Kurt and Brenda Warner’s dream of a community for young adults with developmental disabilities is a step closer to becoming reality.
Treasure House, a Christian-based supportive living community, will be built in Glendale on the Community Church of Joy’s property.
The Warners spoke during three of the church’s services Sunday about their lives before meeting, how they met, their life as a couple, the reality show “The Moment” and to announce the Treasure House development.
The couple has seven children, two of whom Brenda had from a previous marriage and Kurt adopted, including Zachary, who has a traumatic brain injury and blindness after an accident as a young child. He is the inspiration for Treasure House.
Brenda said Zachary, 24, is too old for public school and “as parents, you’re on your own. You don’t have anybody else coming along helping you like the school system did, and we found ourselves there and thinking, what’s next for Zach?
“He lives with traumatic brain injury and blindness and he’s very high functioning, but when he lives with us at our house, with six other kids, he basically just has to follow us around our busy lifestyle.”
She said they started considering what’s next for him and feel strongly about Treasure House because it gives individuals with intellectual disability a chance for a full life. “He can be completely independent on his own; he just needs someone to come alongside and to help him do things and Treasure House was birthed out of that.”
At 19 years old, Zach, had never been invited to a birthday party, a school dance, a play date or sleepovers. At Treasure House, he would be with his peers where they can get a job, share the same interests, learn how to budget money and lead a full life.
The couple came up with the idea a year ago and Brenda said: “We want to build it in such a way that’s so good, that we can build it across the country. Other parents who have a child with special needs don’t need to send their children out of state “to have that full life, if they can have it in their state. We can take it nationwide and who knows?”
Kurt, a retired NFL football player with the Arizona Cardinals, said: “You understand what it’s like to dream about what your children are going to be when they grow up. What they’re going to accomplish. What kind of impact they can have on the world around them. I hate to say it, but for six of my children, I had that dream.”
He didn’t know what to dream for when it came to Zach.
The couple prayed for healing — Zach can walk when the Warners were told he wouldn’t be able to sit up.
Kurt said the inspiration for Treasure House was when they saw Zach in different settings, such as dances and birthday parties and the impact he had on other people, more so than the rest of the family.
“A lot of people unfortunately will look at Zach and those with disabilities of any kind, and they notice the disability.
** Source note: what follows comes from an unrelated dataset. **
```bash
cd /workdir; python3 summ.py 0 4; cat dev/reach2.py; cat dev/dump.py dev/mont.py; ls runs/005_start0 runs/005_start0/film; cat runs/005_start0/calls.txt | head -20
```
We’re able to see the amazing ability that God placed inside of him. For me, it is where the heart of Treasure House is. We call it Treasure House because inside of each one of these individuals, I think there is a hidden treasure, because too often we don’t see it from the outside. We notice something else. Inside there is an amazing treasure they have to offer,” Kurt said.
He said when Zach graduated from high school and was home all the time, everything he did, was connected to one of his parents. If someone had to go somewhere, one of them had to take him; and if Zach wanted to be involved in something, somebody else had to reach out to him.
Kurt said Treasure House is an opportunity for individuals “where they may not see hope, family members may not see hope, individuals that run across him on the street may not see hope, but we see that God placed something inside of him that’s unique, that’s amazing and impacts not only the small community but the community in the world around him.”
The Rev. Walt Kallestad, pastor at Community Church of Joy, said the church has 3-5 acres parcel for Treasure House.
“God put the dream in Kurt and Brenda’s heart, and they started talking about it, praying about it, as part of their foundation.” Kallestad said. “I just felt in my heart that this is something that we were also wanting to do. We have the property; we have the opportunity here to do that so we got together and we walked the campus and talked until they ended up saying that this is where they wanted to be and this would be the first one in the nation and from here kind of the model for the rest of the country.”
He also said the church is trying to develop a recreational district that will be an attraction for the whole community. Church leaders are talking with the cities of Peoria and Glendale because the Agua Fria River is part of the recreational district and the city boundaries are on each side of the river.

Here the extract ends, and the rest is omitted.